What about Stripe's built-in VAT ID validation?
Stripe validates format only. It checks that the number matches the expected pattern for the country prefix. vatverify validates format, checksum (MOD-11, MOD-97, and country-specific algorithms), and live registration against VIES. A number can pass Stripe's format check and still be unregistered or belong to a deregistered company.
Does /v1/decide handle OSS / IOSS?
Not in v1. The endpoint is B2B only. OSS (One Stop Shop) and IOSS for B2C distance selling are tracked for v2. The request requires both seller_vat and buyer_vat; if no buyer VAT is available, the API returns a b2c_not_supported error. This is intentional, not a bug.
Can I use Stripe Tax AND vatverify together?
Yes, many customers run both. The typical pattern: use vatverify for VAT registration validity and /v1/decide for the reverse-charge decision; use Stripe Tax for rate calculation and filing reminders.

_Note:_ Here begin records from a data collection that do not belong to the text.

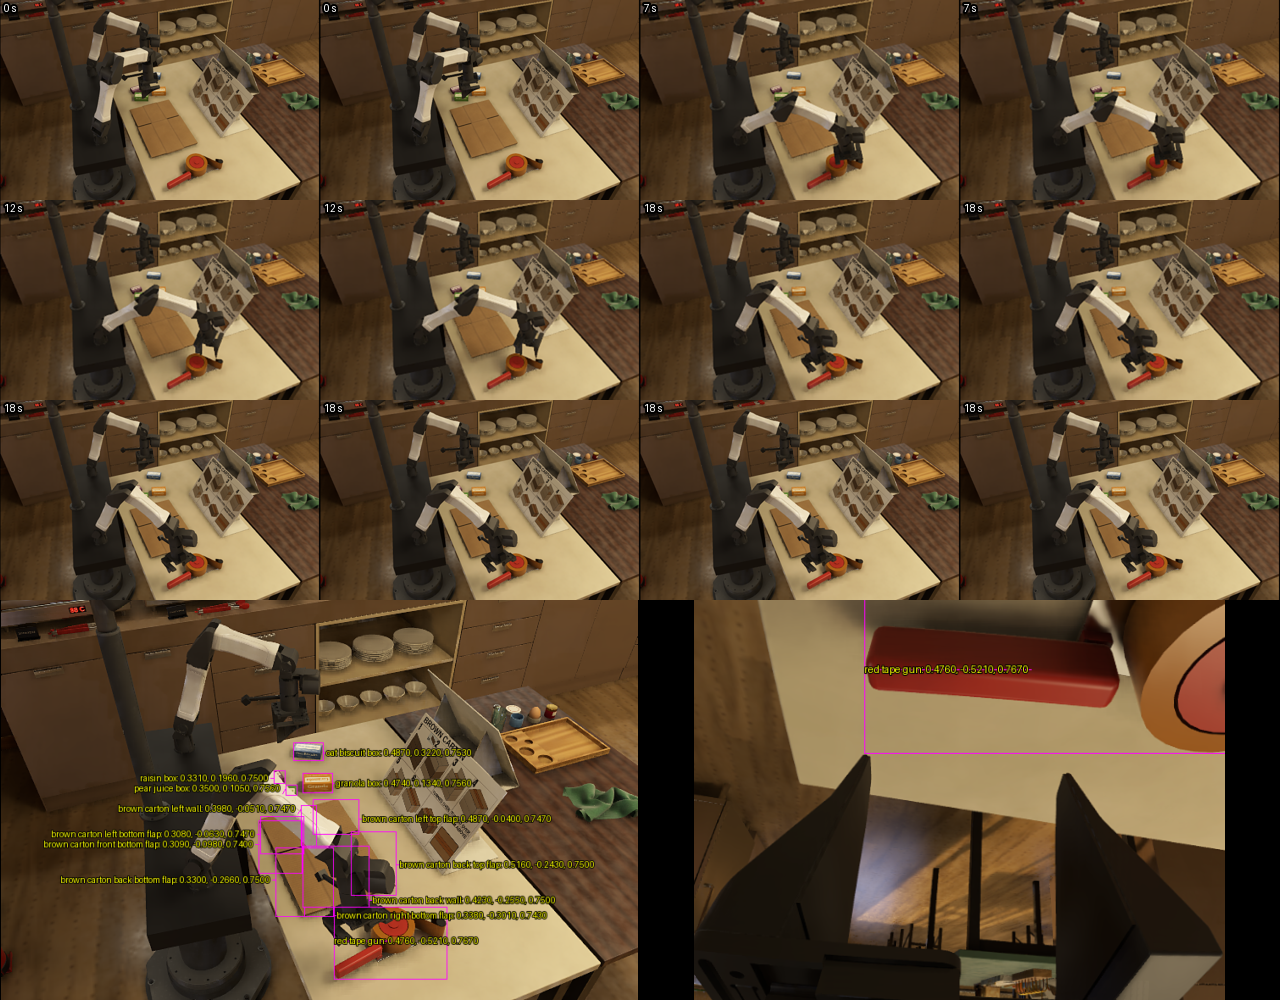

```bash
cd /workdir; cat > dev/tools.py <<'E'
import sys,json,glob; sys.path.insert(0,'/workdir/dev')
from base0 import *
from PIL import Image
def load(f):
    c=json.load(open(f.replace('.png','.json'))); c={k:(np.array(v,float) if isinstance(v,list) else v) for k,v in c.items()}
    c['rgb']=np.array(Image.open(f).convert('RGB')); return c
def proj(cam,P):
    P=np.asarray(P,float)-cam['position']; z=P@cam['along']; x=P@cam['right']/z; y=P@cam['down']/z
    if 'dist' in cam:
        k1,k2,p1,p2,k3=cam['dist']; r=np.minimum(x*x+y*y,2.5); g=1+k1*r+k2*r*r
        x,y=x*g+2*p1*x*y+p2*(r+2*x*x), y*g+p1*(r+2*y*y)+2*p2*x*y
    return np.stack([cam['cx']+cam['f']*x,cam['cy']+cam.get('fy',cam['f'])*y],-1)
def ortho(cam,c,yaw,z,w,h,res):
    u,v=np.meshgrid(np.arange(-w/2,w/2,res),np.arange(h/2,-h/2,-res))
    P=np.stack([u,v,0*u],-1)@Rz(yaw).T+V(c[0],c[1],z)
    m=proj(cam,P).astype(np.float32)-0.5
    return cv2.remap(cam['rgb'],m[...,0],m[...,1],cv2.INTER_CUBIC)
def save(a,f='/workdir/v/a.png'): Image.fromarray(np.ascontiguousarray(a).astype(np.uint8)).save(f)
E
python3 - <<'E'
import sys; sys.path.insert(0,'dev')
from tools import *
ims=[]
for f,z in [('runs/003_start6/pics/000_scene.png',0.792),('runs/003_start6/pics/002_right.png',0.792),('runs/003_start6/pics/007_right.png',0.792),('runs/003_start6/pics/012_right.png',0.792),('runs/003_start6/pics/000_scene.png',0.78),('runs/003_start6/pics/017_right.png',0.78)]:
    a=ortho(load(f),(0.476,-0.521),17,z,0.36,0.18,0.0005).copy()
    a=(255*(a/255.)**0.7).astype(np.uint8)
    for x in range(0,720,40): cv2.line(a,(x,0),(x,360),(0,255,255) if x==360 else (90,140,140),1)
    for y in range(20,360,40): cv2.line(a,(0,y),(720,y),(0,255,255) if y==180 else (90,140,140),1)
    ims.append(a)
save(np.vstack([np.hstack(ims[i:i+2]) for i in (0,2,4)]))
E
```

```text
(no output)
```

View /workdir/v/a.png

Stripe Tax is good at the mechanical part of tax calculation. vatverify is good at telling you whether the buyer is actually VAT-registered and what mechanism applies.
How do I handle downtime?
vatverify returns cached responses automatically during VIES outages. result.meta.source_status will be "degraded" but the response is still usable. If vatverify itself is down, the safest path is to block checkout and show a retry message rather than silently accepting unvalidated VAT numbers. See handle-vies-downtime for detailed retry and fallback patterns.